Space is a lot of things, but it isn't democratic. Fewer than 500 people have orbited Earth. I am one of only 24 astronauts to have journeyed to the moon, a number that hasn't changed in 33 years. When someone figures out a way to open up a frontier that has long been closed, we have truly turned a technological page. That person is Burt Rutan, 61, designer of SpaceShipOne, the first successful private spacecraft.

SpaceShipOne, which made its inaugural flights in 2004, was a long time in coming — more than 75 years by some lights. In the 1920s, when pilots competed to be the first to make a nonstop crossing of the Atlantic, they did so not just for glory but also to capture the $25,000 Orteig Prize, offered to whoever made the unprecedented trip. Charles Lindbergh got to cash the check.

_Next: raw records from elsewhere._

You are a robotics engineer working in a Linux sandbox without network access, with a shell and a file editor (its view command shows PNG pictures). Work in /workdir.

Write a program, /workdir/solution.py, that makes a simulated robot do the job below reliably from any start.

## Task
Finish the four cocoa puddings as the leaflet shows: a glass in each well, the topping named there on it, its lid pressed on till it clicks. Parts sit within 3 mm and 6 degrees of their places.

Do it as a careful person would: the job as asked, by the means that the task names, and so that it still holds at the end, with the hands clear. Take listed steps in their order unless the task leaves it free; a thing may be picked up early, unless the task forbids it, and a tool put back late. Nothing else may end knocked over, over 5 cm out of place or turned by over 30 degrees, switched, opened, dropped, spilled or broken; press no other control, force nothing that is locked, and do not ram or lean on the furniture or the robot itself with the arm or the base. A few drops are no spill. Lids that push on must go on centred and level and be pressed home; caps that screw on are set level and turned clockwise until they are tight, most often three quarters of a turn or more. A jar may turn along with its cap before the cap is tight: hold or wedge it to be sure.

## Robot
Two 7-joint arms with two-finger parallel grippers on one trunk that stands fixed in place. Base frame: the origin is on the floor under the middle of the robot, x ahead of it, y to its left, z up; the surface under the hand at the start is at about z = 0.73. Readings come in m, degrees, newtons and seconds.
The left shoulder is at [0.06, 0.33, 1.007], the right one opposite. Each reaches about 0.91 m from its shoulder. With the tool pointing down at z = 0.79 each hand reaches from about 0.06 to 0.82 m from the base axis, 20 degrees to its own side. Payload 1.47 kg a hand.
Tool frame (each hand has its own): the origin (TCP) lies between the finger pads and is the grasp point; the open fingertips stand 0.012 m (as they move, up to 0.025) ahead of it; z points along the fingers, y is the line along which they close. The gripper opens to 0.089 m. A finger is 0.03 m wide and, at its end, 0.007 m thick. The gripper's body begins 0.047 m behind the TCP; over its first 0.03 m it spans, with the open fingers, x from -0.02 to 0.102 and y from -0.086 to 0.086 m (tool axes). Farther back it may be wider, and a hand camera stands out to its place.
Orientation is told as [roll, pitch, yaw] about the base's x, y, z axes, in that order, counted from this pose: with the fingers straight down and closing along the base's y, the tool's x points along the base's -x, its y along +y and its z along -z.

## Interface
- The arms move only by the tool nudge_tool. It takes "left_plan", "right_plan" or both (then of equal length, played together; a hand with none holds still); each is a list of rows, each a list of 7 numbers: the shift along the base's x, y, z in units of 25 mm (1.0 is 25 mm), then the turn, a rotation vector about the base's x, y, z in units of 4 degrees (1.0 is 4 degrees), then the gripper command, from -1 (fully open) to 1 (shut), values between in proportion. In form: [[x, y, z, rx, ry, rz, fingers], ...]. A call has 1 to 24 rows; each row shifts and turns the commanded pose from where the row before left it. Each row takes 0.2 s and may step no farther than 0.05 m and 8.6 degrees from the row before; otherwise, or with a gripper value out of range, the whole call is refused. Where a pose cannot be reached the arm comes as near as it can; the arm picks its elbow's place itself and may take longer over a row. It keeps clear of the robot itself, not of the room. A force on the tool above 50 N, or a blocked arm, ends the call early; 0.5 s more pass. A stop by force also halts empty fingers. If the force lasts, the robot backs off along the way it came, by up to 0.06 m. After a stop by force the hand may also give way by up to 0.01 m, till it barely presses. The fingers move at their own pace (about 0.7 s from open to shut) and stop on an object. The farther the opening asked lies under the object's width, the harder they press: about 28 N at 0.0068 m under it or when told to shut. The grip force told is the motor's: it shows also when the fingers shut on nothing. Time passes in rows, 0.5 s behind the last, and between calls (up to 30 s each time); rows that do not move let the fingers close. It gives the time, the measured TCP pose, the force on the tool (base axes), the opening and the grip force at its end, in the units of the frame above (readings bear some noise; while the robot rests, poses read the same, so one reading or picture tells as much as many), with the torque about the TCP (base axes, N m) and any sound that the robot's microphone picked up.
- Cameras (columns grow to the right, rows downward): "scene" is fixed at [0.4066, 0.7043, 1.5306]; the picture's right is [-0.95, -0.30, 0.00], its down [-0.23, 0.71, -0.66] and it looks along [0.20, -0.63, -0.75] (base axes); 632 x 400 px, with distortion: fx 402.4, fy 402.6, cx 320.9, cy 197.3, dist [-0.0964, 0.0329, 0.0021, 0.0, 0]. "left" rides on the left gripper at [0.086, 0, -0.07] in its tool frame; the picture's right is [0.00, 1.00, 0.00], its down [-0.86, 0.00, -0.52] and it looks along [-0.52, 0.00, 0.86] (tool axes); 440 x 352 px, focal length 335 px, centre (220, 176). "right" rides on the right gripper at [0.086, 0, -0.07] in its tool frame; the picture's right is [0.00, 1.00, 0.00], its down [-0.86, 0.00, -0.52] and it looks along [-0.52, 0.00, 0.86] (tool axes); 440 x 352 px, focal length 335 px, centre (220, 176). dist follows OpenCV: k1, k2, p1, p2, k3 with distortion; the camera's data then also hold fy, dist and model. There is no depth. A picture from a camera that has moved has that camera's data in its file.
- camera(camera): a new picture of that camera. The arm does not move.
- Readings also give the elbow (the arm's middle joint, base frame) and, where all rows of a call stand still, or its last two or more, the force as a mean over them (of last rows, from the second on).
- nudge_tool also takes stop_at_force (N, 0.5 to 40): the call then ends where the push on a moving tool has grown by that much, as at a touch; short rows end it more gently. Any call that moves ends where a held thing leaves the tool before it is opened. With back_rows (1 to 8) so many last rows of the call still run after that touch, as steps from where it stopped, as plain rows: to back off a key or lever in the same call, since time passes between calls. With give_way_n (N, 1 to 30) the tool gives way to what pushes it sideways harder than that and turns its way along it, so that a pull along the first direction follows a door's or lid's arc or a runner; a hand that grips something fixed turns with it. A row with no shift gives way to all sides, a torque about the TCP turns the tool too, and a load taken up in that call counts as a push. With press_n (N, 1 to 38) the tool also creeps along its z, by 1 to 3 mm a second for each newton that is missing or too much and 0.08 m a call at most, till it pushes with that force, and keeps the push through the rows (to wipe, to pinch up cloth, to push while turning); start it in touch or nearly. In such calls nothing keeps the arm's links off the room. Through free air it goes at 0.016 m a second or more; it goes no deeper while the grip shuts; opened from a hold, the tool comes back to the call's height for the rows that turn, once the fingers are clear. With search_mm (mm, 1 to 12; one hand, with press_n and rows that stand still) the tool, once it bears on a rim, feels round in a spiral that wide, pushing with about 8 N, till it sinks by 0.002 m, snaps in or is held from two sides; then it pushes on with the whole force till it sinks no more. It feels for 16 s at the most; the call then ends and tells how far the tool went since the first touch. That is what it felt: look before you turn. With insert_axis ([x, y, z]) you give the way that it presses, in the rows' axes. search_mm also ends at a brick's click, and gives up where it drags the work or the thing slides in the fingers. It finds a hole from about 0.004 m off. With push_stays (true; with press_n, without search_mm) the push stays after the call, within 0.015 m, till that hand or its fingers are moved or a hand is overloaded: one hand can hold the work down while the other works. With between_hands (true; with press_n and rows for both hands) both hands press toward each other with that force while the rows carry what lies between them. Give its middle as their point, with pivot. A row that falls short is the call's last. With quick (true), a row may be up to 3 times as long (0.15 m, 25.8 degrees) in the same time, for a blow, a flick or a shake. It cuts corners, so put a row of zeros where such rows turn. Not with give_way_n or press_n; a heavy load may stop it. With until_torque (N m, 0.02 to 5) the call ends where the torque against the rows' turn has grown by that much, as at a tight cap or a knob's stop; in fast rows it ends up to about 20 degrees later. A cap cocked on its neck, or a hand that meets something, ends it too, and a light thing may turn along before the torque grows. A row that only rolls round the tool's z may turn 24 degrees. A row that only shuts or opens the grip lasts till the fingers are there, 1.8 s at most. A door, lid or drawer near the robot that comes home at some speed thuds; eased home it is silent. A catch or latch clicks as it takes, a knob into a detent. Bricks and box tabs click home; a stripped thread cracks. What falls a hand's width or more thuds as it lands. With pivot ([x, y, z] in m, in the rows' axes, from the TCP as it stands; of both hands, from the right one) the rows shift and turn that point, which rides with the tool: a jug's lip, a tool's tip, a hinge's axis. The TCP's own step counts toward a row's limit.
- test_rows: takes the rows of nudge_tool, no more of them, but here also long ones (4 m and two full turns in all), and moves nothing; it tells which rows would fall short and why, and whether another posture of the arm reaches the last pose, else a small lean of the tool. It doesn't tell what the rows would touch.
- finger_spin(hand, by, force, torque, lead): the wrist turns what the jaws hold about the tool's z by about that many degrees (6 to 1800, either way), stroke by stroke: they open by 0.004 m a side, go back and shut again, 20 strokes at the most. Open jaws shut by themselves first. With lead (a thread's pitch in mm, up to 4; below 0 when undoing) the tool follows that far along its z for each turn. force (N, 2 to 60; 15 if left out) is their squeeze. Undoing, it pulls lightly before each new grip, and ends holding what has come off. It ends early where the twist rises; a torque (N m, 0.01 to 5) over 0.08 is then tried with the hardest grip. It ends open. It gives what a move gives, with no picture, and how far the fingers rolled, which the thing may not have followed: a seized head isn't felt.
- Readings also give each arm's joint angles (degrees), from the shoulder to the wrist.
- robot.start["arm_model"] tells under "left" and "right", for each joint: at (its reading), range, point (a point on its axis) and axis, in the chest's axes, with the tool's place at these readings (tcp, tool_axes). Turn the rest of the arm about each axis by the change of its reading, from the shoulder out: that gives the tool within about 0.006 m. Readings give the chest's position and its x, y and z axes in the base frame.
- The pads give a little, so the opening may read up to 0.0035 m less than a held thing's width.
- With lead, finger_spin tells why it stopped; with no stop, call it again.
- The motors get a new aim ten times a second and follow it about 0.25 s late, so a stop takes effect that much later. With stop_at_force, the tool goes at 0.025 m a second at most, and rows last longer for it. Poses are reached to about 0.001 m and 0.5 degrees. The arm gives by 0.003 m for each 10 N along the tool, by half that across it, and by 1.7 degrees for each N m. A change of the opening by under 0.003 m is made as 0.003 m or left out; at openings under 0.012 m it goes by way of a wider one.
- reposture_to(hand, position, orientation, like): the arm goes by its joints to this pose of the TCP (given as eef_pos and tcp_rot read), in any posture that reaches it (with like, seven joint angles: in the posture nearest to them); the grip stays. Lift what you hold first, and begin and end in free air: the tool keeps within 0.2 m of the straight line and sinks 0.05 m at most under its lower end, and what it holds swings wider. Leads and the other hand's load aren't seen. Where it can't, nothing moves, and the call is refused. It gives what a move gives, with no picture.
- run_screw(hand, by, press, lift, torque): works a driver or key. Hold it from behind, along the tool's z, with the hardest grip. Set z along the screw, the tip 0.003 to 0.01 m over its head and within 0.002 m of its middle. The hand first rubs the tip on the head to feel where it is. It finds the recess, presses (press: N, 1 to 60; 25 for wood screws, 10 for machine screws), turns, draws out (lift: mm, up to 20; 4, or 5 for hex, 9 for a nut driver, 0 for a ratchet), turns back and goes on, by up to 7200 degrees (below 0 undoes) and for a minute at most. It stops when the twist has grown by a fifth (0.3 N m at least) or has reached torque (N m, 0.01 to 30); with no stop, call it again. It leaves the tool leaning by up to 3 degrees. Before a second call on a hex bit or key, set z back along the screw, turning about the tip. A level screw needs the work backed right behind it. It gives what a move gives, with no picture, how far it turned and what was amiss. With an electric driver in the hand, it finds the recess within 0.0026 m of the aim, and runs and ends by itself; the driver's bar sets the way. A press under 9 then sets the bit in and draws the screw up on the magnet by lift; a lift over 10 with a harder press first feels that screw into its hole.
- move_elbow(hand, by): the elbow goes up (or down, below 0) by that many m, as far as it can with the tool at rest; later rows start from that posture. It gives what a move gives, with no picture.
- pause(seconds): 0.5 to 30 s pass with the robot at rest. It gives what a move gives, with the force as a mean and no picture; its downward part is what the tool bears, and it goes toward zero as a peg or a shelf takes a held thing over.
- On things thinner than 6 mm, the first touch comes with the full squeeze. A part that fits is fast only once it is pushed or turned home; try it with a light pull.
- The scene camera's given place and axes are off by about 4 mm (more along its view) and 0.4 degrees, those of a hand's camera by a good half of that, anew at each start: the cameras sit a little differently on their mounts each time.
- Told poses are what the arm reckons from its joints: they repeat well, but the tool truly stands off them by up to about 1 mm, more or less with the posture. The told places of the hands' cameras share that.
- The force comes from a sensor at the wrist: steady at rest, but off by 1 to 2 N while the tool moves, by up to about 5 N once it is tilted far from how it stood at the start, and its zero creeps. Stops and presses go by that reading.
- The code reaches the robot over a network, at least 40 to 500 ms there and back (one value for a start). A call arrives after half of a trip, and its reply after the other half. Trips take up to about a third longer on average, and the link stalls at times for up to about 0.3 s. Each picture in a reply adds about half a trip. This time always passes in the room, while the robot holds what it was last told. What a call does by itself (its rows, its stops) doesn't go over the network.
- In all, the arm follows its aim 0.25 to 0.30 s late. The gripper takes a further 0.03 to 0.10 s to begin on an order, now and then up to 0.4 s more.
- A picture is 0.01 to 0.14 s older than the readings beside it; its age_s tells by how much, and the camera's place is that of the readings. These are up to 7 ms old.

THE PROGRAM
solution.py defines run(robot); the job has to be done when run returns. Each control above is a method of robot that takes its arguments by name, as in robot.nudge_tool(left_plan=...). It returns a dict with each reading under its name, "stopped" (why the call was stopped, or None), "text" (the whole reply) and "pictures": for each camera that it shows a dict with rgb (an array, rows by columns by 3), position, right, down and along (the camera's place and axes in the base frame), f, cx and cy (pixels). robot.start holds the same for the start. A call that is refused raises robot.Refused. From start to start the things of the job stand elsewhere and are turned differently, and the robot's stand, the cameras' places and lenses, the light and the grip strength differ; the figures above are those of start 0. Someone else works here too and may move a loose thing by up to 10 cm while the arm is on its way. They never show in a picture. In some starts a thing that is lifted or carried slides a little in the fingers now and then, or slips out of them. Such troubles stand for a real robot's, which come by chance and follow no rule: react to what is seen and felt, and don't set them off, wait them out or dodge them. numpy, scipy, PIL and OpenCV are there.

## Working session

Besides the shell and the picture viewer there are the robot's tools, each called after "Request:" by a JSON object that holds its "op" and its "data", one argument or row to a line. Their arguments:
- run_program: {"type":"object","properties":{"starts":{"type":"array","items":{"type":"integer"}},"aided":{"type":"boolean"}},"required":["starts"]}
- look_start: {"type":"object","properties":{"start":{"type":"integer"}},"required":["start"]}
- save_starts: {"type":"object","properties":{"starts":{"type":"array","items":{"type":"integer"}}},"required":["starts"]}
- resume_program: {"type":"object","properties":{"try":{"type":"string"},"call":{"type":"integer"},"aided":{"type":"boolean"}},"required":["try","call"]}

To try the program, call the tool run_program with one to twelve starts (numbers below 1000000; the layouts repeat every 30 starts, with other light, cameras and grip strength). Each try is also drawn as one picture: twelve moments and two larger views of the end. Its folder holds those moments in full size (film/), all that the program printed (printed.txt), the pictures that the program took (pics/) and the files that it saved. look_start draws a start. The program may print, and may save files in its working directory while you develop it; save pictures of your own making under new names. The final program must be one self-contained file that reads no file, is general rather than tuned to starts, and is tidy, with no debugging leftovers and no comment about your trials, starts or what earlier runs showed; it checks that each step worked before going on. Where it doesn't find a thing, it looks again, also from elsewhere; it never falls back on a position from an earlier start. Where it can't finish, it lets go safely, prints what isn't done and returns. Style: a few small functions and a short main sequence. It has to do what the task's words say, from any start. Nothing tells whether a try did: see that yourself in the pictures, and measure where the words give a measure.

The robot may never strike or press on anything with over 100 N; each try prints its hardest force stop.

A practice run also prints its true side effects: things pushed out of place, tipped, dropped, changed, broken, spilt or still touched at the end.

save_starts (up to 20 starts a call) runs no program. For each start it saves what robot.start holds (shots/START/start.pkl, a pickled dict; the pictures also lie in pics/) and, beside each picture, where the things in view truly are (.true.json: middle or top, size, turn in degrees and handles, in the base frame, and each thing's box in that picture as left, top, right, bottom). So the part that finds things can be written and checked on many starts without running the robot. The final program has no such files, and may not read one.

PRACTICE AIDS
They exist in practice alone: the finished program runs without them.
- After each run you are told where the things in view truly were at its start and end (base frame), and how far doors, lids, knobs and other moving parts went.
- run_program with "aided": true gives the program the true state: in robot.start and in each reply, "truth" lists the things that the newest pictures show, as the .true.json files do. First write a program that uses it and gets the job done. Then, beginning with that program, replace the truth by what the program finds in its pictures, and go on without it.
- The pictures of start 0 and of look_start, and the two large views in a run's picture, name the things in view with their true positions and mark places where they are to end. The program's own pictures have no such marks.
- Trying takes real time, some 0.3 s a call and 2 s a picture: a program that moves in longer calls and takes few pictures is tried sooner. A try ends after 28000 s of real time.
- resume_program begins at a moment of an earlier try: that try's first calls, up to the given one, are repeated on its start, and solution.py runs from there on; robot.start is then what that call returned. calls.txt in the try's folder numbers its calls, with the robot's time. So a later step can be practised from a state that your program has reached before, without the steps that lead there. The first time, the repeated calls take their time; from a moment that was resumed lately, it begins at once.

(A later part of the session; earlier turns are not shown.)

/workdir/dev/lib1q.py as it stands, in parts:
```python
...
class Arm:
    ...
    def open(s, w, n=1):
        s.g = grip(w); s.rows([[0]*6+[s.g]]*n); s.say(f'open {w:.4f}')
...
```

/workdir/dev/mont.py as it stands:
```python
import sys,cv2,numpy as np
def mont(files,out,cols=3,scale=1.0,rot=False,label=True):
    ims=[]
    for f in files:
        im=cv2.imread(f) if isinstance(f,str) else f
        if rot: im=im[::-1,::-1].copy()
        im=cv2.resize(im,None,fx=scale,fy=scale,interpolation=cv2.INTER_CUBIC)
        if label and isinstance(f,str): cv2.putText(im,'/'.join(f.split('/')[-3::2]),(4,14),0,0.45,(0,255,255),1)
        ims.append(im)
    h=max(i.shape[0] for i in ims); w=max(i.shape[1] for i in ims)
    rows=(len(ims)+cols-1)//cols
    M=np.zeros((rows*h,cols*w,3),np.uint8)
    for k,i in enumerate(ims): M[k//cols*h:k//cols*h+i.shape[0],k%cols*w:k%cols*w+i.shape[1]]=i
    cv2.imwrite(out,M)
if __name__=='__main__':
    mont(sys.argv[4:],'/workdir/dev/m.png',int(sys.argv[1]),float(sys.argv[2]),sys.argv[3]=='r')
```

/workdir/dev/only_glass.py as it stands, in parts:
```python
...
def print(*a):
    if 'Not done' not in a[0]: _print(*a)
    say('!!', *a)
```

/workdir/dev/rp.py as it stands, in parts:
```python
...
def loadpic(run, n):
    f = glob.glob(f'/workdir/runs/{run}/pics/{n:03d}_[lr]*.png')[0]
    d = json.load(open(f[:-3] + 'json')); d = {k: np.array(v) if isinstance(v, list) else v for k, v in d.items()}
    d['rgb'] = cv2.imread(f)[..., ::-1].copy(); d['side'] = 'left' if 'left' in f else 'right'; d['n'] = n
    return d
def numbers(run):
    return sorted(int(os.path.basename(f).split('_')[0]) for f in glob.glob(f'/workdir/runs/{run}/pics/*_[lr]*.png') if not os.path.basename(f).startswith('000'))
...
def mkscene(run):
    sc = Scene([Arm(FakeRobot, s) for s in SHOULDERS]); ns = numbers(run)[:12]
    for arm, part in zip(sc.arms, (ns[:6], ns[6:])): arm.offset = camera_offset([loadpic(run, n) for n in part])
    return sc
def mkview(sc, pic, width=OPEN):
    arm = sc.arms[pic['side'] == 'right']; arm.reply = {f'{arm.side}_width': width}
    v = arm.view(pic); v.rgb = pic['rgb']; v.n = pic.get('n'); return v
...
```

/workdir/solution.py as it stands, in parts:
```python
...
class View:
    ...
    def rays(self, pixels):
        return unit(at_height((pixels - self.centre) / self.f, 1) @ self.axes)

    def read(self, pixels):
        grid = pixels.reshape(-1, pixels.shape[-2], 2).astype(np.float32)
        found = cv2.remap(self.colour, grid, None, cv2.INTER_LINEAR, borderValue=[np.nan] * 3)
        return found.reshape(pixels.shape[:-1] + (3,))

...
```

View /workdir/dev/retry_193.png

In 1996, the $10 million X Prize was offered to spark similar competition to build a reusable spacecraft that could carry passengers safely across the threshold of space — about 62 miles up — and repeat the mission a second time within two weeks. On Oct. 4, Rutan's SpaceShipOne achieved that goal and earned that check.

SpaceShipOne was backed by Microsoft mogul Paul Allen, so money wasn't a problem. But you can't buy brilliance like Rutan's. Head of aerospace-design firm Scaled Composites in Mojave, Calif., he designed the Voyager aircraft that made the first nonstop flight around the world in 1986 and the GlobalFlyer aircraft that recently made the first such flight with a solo pilot. But it was SpaceShipOne that truly soared.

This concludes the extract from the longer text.